I've spent most of my career working at the intersections of the personal and systemic, starting out as an AmeriCorps Member providing HIV prevention-intervention services, then making my way to graduate school after falling in love with the potential of public policy and systems change to shift the conditions in which we live. I hold a master’s degree in public health from Portland State University.
In 2019 I left public service to work full-time as a consultant with Tusk where I still serve as a managing partner in the firm.
Bright Eyes is my personal project, an homage to the body, and a tribute to the power of somatics to catalyze change in the best ways possible.
To read more about my professional journey, check out my LinkedIn page.
Why Bright Eyes?
“Bright eyes” is the nickname given to me by my father. He was the only one who ever called me bright eyes, named because of my bright green eyes, and the way I stayed open to the world as a child.
Bright eyes became a calling card, and a shorthand love note, that let me know I mattered utmost to him. It signifies the special, lifelong relationship I had with my father.
Somatic Journey
Somatic practice is a continual return to my body’s sovereignty, wisdom, and power.
My first formal somatic training was a remembering and a reclaiming. I remembered how, as a very young child, I knew my body so well.
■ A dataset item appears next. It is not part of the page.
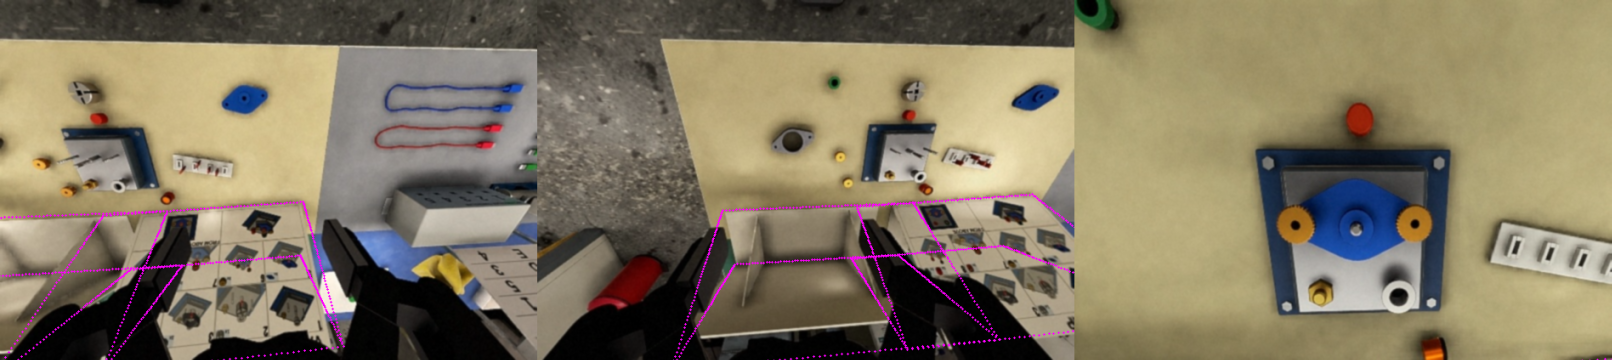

I relished and loved its entire topography, which felt in such contrast to the many years I adapted for the sake of safety and belonging, not my own power and pleasure.
The somatic practices I was taught in that first session woke up something untouched in me and started me on a multi-year journey to reclaim that knowledge of my own body, including the knowledge that my body is a site of changing topography, learning, wisdom, connection, healing, possibility, story, and longing.
I also felt, saw, and heard how somatic practice made healing and transformation possible for others, and by the end of that first training, I was in a room with the same humans but also completely different people who were (re)connected to their own dignity and possibility.
My whole body said, “This is a yes for me.” I have been formally studying and practicing somatics ever since.